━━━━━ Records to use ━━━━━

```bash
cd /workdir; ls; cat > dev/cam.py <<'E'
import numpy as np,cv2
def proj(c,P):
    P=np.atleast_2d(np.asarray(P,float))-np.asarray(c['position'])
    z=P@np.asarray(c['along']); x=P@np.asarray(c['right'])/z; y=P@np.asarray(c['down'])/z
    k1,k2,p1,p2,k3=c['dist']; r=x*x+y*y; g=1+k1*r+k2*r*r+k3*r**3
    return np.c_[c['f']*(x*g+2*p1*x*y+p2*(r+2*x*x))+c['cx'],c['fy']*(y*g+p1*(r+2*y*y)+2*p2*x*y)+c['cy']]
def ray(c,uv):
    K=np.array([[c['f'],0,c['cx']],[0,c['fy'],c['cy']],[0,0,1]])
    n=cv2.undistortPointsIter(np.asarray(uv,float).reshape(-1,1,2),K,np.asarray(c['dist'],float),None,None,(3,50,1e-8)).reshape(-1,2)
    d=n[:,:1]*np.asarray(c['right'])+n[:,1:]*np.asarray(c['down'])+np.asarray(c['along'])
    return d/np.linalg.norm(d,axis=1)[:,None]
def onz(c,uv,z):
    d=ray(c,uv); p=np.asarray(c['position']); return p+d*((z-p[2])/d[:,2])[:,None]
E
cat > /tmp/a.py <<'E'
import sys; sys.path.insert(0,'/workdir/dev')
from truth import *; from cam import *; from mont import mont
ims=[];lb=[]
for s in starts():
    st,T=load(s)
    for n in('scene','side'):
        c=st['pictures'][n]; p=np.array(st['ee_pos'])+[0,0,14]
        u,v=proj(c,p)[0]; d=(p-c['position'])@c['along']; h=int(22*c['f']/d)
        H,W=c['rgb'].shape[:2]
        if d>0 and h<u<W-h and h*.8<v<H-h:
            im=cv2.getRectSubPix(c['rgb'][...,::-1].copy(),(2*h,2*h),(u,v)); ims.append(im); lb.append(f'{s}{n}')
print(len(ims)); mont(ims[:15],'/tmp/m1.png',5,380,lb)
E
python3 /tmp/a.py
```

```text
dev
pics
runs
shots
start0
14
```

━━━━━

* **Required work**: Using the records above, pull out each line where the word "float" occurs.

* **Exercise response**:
    P=np.atleast_2d(np.asarray(P,float))-np.asarray(c['position'])
    n=cv2.undistortPointsIter(np.asarray(uv,float).reshape(-1,1,2),K,np.asarray(c['dist'],float),None,None,(3,50,1e-8)).reshape(-1,2)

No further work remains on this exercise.